Tra gli avanti e indietro dell’amministrazione americana, alla fine l’esito delle trattative sui dazi potrebbe infatti rivelarsi più favorevole del previsto a livello internazionale e sorprese positive potrebbero arrivare anche dai prezzi dell’energia e dai tassi d’interesse. Insomma, il quadro macroeconomico “è soggetto anche a rischi positivi”, suggerisce Giorgetti, offrendo un altro punto di vista rispetto alle prospettive incerte indicate a più riprese dall’Ufficio parlamentare di bilancio, da Confindustria e da Bankitalia per il “contraccolpo inevitabile” dei dazi. Il ministro non crede nemmeno alla deroga al patto di stabilità per le spese militari: in questo momento il governo italiano non la utilizzerà, in attesa di vedere quale sarà l’orientamento generale del vertice Nato di giugno.

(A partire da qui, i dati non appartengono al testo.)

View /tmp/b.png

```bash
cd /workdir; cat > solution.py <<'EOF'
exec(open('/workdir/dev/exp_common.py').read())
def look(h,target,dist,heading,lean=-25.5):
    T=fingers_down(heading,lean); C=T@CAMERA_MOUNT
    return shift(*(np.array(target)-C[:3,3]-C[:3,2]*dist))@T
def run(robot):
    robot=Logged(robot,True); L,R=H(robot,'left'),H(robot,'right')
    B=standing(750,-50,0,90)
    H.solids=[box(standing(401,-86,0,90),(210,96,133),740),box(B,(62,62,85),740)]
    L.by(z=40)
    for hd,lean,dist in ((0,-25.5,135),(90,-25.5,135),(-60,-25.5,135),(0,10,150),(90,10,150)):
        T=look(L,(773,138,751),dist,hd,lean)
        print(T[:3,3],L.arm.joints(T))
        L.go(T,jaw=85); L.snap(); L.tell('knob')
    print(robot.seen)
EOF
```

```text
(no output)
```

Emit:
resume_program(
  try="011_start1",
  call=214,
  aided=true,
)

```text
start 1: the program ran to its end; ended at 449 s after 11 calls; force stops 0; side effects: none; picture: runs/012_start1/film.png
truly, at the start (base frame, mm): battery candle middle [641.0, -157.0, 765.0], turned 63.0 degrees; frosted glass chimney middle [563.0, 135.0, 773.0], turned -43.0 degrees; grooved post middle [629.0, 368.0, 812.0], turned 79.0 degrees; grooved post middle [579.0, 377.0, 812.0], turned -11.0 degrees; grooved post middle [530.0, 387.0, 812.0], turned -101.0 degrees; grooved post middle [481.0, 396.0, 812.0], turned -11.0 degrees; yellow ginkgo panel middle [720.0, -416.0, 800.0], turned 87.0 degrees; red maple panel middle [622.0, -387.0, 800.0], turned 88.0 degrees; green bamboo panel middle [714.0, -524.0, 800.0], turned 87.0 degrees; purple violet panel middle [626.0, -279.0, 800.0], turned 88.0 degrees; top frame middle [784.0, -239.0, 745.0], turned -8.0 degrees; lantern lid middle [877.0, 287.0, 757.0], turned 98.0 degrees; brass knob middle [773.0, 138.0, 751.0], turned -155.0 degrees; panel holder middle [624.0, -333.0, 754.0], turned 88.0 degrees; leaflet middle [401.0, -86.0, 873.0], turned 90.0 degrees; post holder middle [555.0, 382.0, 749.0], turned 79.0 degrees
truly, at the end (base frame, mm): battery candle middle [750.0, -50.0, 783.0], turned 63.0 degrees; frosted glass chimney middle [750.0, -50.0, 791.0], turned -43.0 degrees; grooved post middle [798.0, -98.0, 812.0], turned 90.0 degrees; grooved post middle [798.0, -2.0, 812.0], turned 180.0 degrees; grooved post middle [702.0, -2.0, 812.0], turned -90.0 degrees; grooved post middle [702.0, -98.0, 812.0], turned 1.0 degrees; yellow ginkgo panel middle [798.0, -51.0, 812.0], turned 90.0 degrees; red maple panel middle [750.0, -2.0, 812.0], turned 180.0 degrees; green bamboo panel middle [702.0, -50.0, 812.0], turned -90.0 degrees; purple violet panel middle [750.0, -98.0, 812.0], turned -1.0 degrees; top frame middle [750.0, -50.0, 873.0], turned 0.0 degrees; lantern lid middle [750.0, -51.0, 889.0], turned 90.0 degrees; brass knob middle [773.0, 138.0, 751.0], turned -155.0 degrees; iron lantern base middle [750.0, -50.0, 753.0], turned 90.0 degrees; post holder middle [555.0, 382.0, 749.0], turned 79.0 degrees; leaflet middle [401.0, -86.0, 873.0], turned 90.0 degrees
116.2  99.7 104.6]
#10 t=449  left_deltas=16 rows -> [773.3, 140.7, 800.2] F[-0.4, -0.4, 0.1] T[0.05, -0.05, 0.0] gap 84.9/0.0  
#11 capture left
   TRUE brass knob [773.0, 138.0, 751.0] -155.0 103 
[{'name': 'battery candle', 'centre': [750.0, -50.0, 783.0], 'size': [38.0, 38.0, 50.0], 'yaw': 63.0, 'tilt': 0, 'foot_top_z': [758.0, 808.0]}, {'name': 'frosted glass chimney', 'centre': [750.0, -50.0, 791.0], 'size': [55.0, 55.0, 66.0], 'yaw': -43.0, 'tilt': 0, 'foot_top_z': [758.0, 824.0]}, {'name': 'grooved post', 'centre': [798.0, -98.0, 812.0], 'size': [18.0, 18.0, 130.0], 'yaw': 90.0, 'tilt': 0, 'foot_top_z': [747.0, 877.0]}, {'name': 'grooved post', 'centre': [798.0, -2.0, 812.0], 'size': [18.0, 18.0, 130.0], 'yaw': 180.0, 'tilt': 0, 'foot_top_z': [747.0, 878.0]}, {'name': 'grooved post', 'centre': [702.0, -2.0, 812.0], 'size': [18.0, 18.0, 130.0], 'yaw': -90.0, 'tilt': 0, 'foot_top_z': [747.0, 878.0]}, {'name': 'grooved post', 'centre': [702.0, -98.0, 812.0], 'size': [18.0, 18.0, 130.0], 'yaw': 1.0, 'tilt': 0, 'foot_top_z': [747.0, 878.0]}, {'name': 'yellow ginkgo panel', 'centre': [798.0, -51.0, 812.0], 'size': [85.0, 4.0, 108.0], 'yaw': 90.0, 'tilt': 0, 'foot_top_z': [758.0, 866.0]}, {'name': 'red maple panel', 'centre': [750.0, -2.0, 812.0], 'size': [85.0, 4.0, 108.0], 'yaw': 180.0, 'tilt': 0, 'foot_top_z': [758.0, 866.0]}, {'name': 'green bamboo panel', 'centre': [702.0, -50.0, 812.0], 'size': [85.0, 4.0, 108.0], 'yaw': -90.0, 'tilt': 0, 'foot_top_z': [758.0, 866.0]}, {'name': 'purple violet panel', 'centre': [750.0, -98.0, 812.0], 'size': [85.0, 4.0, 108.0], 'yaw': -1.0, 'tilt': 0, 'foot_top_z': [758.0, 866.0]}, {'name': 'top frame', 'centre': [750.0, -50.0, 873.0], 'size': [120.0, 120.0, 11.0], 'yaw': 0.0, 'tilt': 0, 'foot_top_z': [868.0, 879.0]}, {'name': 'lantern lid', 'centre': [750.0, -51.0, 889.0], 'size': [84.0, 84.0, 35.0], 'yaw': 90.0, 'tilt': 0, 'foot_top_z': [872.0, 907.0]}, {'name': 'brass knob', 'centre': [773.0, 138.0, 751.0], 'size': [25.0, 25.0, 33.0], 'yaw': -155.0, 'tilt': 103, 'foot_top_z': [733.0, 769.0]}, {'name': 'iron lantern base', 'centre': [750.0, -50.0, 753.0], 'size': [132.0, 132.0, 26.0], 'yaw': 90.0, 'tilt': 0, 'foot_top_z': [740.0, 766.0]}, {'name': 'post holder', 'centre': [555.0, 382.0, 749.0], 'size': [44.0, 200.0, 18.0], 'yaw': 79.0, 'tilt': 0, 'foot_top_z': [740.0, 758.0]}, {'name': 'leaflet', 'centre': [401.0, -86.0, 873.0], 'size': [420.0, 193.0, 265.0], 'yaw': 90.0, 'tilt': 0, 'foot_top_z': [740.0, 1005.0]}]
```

Anche perché, sottolinea, “calibrare la spesa militare significa fare delle scelte”, e – secondo le stime dell’Upb – significa anche incidere su debito e deficit, alzando entrambi i valori e rimandando l’uscita dell’Italia dalla procedura di infrazione Ue. Il debito va invece assolutamente ridotto: per un Paese come il nostro, fa notare Bankitalia, “l’ultimo obiettivo” è proprio quello. La regola della spesa, che pure l’Italia nel Dfp rispetta alla lettera, è solo “uno strumento intermedio”. Sull’andamento a medio termine del debito mancano però i dettagli, lamenta la banca centrale, a cui fanno eco anche Upb e Corte dei conti che parlano di informazioni “incomplete” e di indicazioni “limitate” sulla spesa, sul Pnrr e sulle scelte per la difesa. Da qui le critiche delle opposizioni. Secondo il dem Antonio Misiani, il Dfp di Giorgetti “è il nulla cosmico”, con “neanche l’ombra di una strategia”.

Il M5S punta invece il dito sulle spese della difesa che non avranno impatto nemmeno sulla crescita economica e critica l’assenza del ministro (impegnato a Washington al Fmi) in Aula durante la discussione in Aula la prossima settimana.